Deputies and senators demonstrated in Paris on Wednesday for a chronic form of Lyme disease to be recognized by the medical profession and to improve official recommendations for screening and treatment.
About thirty deputies and senators responded to the call of the movement together against lyme and we demonstrated in Paris on Wednesday alongside the 300 patients and relatives who came for the occasion.

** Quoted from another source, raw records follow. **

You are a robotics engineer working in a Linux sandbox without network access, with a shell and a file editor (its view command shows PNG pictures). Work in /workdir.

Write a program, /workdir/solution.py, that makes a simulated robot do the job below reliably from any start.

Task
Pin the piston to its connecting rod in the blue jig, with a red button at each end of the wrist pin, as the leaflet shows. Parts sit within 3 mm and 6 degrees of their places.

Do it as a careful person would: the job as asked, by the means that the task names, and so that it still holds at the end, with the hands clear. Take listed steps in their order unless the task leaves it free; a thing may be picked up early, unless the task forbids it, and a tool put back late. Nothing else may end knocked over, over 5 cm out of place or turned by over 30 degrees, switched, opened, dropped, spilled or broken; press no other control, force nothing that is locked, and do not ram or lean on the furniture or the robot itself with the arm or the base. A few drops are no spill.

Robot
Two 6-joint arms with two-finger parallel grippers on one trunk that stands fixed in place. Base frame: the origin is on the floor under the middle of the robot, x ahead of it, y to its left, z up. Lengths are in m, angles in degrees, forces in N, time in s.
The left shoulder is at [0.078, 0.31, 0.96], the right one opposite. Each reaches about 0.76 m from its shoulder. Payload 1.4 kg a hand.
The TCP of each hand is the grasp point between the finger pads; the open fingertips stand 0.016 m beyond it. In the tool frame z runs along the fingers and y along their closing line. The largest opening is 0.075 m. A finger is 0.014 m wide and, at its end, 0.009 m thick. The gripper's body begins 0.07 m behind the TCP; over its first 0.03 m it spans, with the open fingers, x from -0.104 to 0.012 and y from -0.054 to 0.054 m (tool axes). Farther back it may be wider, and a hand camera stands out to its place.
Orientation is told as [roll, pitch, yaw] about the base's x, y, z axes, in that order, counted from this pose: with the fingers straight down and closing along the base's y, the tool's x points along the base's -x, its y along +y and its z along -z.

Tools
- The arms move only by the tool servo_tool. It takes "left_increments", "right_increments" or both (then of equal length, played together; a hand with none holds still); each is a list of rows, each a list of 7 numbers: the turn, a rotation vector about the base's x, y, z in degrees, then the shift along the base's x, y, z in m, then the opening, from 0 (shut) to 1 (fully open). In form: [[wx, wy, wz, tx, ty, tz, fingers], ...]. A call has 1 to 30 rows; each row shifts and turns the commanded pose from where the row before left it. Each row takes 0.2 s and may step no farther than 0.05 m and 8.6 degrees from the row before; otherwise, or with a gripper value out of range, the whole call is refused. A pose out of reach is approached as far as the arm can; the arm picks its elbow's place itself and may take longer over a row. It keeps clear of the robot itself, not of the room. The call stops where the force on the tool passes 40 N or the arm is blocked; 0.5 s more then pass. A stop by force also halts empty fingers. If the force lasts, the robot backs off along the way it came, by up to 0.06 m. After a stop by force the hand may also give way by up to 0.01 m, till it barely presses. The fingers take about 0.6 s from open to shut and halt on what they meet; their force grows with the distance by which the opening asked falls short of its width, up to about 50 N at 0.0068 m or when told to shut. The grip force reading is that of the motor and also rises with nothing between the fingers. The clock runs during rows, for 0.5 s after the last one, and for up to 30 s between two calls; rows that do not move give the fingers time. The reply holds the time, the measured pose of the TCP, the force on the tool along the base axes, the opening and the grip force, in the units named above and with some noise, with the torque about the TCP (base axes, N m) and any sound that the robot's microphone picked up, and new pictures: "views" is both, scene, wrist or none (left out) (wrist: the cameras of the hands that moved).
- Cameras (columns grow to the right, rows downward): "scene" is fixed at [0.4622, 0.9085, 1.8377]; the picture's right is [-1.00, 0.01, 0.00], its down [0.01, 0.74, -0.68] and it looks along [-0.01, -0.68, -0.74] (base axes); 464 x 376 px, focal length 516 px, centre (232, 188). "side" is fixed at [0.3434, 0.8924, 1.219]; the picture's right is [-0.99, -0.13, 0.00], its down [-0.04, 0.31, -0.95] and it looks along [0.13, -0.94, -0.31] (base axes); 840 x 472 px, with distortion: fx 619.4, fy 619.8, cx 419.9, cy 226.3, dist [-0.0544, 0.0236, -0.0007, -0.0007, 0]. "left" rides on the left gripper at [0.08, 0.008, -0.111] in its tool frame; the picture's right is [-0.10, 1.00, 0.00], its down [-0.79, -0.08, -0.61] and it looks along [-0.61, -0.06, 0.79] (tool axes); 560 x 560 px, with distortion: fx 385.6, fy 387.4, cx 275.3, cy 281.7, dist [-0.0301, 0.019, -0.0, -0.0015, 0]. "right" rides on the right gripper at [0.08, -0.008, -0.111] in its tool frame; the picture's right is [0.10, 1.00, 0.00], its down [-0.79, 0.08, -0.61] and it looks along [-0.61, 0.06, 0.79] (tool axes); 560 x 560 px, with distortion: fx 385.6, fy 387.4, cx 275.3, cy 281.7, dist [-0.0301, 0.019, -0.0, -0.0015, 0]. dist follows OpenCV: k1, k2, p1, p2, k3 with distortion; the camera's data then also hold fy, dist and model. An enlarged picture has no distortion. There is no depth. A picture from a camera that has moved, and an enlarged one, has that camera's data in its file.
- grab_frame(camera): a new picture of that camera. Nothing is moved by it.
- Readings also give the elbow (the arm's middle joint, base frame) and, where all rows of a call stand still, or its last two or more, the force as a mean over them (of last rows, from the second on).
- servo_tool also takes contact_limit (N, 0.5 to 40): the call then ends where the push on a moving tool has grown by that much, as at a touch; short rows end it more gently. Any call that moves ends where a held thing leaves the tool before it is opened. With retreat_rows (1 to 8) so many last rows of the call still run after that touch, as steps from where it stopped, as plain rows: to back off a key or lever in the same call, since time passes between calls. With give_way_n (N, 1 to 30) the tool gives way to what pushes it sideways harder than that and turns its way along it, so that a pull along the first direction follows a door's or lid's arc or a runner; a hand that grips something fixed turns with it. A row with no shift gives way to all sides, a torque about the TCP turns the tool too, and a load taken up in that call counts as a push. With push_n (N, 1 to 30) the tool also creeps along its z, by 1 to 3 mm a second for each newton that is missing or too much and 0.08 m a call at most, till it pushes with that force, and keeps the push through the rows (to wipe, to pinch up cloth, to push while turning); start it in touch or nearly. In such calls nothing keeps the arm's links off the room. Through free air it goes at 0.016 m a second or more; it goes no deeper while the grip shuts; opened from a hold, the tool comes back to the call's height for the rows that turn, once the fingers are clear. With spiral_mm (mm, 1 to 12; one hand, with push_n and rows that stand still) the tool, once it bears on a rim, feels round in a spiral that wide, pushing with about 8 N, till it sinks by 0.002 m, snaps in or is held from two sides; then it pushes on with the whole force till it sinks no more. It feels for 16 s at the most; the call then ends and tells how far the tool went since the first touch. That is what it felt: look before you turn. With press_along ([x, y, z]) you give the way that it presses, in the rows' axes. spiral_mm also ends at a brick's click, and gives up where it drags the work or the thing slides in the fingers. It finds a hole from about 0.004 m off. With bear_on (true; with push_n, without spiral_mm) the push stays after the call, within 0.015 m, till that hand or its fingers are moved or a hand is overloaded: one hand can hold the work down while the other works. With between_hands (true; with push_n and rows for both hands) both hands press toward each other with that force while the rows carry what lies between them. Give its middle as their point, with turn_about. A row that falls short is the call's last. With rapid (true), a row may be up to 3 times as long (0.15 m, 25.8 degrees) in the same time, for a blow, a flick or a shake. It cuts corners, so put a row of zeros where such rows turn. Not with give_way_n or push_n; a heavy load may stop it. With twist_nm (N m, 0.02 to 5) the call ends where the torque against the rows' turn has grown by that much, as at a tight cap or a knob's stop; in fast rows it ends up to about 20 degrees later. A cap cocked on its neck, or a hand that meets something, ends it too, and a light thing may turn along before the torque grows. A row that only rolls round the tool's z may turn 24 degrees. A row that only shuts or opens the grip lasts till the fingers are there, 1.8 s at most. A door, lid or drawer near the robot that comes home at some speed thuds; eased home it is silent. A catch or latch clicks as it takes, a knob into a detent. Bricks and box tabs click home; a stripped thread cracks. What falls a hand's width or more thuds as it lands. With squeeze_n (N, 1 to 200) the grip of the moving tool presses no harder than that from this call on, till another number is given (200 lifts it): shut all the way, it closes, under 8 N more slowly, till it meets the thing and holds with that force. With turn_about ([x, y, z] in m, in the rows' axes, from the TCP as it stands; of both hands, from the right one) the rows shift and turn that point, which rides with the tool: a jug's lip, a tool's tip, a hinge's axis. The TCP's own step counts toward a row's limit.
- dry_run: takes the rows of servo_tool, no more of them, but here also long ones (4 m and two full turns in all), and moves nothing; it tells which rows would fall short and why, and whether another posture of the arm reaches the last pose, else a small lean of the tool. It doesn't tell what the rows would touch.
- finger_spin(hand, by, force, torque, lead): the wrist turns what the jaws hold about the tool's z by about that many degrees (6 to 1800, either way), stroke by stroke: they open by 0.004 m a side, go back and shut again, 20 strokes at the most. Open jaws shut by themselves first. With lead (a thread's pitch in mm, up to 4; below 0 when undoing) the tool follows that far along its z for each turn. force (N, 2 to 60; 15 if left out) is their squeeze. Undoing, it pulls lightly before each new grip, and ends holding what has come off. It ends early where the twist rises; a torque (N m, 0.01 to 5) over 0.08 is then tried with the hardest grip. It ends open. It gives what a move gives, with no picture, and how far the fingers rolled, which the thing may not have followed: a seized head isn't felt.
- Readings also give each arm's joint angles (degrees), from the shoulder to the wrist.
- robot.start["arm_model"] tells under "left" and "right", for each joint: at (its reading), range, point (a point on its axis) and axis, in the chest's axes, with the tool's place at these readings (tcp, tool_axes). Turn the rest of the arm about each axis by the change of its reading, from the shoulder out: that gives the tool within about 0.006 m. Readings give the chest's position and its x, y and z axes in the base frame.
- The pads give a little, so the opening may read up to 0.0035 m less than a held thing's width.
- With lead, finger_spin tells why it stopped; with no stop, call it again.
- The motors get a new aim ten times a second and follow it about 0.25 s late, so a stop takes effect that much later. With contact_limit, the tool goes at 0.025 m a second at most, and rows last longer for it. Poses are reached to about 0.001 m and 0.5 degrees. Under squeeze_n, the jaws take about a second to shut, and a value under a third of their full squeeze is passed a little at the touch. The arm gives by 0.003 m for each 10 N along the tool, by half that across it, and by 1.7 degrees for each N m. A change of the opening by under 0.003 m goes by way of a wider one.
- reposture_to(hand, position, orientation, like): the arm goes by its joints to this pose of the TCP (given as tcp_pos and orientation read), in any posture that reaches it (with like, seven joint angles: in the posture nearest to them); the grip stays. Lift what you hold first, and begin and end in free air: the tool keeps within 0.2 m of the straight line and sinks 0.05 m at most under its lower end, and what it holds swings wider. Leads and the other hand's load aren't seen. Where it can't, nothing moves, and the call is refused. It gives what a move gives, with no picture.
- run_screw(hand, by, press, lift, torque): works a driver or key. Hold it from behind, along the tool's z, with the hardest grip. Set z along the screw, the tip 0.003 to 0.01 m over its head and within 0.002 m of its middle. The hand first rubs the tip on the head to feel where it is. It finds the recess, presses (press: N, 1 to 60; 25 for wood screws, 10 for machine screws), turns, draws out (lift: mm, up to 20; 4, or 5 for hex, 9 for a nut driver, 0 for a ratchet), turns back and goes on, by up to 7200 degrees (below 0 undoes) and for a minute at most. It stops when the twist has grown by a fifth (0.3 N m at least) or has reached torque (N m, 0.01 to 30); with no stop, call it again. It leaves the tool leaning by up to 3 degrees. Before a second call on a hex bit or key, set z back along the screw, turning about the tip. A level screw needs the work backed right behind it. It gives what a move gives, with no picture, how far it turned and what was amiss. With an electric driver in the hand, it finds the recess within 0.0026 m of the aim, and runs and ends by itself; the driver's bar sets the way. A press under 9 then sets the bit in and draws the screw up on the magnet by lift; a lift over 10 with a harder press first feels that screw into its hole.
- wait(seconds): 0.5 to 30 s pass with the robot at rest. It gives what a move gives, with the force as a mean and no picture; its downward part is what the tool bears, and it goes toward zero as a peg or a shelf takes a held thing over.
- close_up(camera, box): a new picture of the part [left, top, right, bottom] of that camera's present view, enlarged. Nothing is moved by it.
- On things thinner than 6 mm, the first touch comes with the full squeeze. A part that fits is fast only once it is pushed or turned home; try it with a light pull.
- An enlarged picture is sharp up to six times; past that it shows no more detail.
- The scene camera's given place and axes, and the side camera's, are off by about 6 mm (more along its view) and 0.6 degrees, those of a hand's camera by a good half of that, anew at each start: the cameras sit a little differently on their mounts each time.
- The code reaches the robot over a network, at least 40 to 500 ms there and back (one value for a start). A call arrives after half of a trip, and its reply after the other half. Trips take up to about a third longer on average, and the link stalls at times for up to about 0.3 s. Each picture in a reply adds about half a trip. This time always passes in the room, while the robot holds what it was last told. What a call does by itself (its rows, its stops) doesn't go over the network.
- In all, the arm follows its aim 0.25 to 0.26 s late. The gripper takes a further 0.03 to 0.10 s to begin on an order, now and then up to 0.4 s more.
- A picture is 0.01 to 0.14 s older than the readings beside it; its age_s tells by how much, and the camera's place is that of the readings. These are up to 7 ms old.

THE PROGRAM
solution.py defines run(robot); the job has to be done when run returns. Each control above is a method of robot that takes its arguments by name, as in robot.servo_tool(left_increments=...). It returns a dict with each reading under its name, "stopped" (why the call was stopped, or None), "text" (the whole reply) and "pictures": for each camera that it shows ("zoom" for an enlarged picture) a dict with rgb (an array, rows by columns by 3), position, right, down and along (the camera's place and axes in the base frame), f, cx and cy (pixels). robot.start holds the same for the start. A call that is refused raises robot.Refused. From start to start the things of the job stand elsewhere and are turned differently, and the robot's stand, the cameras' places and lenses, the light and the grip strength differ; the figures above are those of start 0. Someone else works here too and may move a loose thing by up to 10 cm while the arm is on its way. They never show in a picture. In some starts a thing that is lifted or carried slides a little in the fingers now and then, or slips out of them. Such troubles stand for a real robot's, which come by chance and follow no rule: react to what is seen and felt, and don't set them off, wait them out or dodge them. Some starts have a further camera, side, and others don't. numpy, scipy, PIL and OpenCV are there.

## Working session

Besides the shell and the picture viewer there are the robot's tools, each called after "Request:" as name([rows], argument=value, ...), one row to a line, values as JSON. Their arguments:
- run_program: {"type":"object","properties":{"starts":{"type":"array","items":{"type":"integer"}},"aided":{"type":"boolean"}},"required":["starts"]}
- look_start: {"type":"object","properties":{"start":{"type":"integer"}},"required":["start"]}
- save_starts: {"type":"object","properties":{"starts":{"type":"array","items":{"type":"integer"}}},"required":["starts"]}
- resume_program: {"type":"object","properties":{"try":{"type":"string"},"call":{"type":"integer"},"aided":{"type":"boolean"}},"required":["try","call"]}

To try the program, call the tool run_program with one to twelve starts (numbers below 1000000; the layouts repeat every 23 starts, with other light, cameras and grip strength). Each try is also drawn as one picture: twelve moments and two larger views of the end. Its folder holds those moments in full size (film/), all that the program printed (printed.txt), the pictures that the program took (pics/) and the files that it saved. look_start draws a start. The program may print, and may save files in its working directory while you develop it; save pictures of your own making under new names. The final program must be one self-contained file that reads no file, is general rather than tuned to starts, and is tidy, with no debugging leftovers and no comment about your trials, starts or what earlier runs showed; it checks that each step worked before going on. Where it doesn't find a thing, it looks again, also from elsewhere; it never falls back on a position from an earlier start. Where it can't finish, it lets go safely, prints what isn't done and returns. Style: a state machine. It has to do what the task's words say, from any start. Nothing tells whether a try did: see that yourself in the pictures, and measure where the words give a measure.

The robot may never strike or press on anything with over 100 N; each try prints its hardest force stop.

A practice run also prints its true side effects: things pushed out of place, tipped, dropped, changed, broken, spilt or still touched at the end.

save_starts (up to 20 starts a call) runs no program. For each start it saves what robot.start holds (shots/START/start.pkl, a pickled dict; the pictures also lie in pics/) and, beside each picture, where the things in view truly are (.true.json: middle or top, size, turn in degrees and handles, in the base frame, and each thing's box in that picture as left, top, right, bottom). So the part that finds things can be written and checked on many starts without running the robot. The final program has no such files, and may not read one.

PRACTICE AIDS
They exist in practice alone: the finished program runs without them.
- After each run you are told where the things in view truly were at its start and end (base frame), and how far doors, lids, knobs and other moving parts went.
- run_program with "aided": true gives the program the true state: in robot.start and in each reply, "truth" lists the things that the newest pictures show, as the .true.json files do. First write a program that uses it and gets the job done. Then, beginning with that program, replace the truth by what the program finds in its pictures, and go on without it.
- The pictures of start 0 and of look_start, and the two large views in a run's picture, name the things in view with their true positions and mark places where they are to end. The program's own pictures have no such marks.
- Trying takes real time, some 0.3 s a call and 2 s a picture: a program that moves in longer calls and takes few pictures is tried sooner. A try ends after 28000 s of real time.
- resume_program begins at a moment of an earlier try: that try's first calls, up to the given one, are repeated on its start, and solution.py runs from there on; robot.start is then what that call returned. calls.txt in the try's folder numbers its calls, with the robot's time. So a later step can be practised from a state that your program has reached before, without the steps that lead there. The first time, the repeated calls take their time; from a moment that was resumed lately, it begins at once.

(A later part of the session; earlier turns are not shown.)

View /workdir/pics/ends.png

Together, they protest against the non-recognition of a chronic form of this disease and raise concerns about the confusion surrounding official screening and treatment recommendations. Similarly, they are calling for more resources to conduct research on this pathology transmitted by certain ticks (not all of which carry the bacteria responsible for the disease).

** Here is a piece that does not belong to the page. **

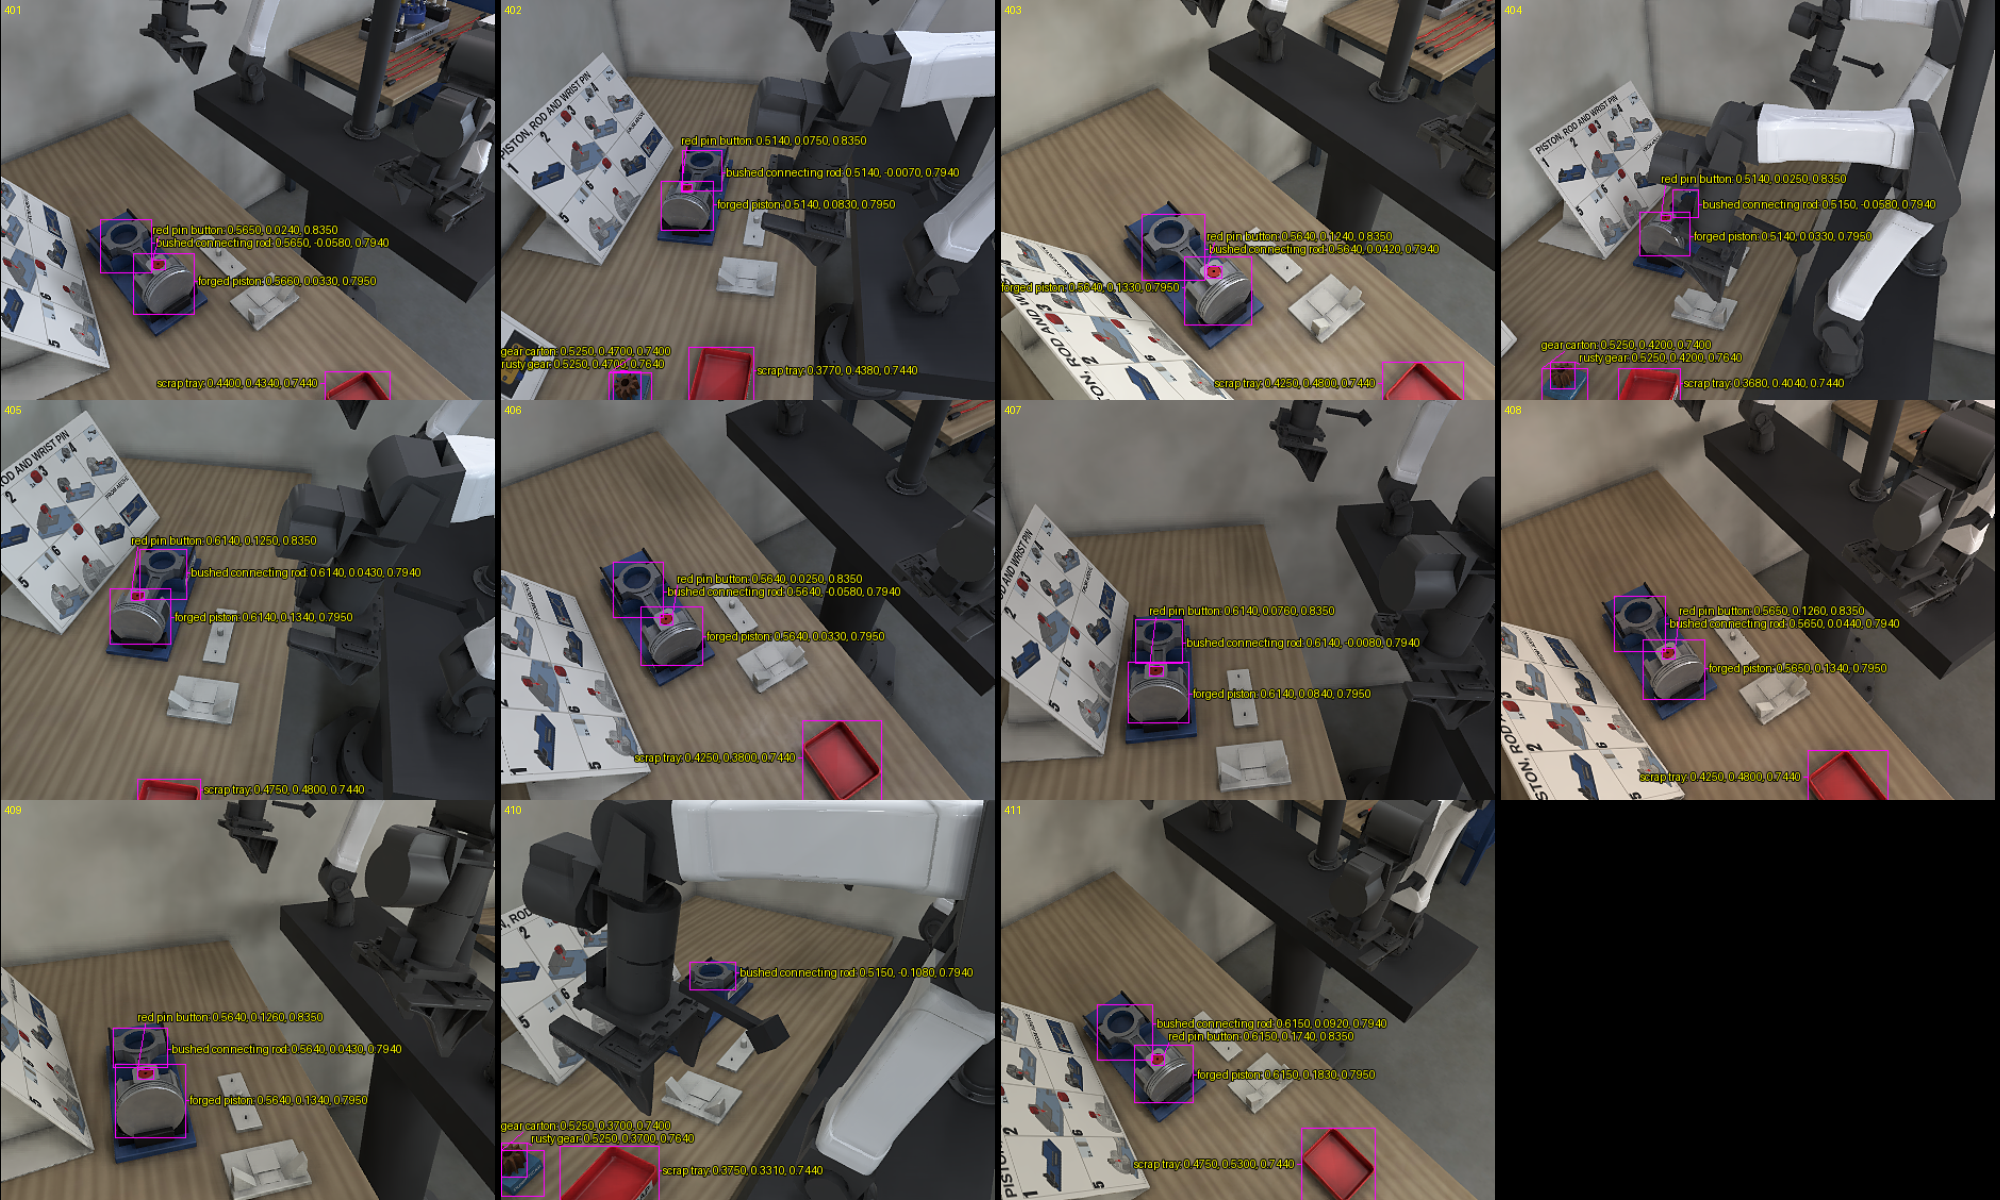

United parliamentarians, soon to be received at the Ministry of Health
The parliamentarians hope to play a role of “interface” with the government and the health authorities so that this request is heard. “Our objective is not to interfere in the scientific debate” but “that these people be heard and directed to the professionals able to take care of them”, explained to AFP Vincent Descoeur, deputy (LR) of the Cantal and co-chair of the working group on Lyme disease created in 2018 at the National Assembly.

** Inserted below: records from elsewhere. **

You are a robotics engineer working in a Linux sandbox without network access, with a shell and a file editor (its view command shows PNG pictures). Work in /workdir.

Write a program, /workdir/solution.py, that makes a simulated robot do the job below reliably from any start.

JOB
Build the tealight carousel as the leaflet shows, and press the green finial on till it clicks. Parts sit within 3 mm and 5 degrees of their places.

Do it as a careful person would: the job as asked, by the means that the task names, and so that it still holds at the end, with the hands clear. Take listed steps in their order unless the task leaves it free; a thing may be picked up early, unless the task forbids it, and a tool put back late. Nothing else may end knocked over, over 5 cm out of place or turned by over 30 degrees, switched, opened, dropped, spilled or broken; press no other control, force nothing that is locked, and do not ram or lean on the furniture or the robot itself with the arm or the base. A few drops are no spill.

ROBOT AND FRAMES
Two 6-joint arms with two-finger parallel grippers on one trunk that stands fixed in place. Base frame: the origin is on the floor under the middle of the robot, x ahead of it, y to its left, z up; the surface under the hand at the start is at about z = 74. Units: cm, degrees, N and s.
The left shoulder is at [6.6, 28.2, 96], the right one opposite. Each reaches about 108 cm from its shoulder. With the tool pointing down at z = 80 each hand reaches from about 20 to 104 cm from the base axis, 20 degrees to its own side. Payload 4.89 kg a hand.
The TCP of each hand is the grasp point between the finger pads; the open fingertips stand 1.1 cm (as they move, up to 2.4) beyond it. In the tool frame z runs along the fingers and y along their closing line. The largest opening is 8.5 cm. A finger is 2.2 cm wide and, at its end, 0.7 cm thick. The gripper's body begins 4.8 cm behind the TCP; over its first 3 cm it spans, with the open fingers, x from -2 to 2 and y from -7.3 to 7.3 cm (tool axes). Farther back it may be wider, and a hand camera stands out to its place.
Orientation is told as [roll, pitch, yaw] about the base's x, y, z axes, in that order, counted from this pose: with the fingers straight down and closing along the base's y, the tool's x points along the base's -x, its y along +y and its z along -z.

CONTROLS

“You deserve consideration,” Maud Petit, MP (MoDem) for Val-de-Marne told patients. Other deputies, such as François Ruffin (LFI), Emmanuelle Menard (non-registered, app. RN), Caroline Fiat (LFI), Annie Genevard (LR) and Marie-Christine Dalloz (LR) also spoke to the demonstrators to give them their support.
A delegation of parliamentarians will be received in the coming weeks by the Minister of Health Agnès Buzyn. The movement Together against Lyme who would have liked to attend this meeting, was seen refusing the entry. But other patient associations will be present. The ministry is expected to announce during this interview the number of confirmed Lyme disease cases in 2018.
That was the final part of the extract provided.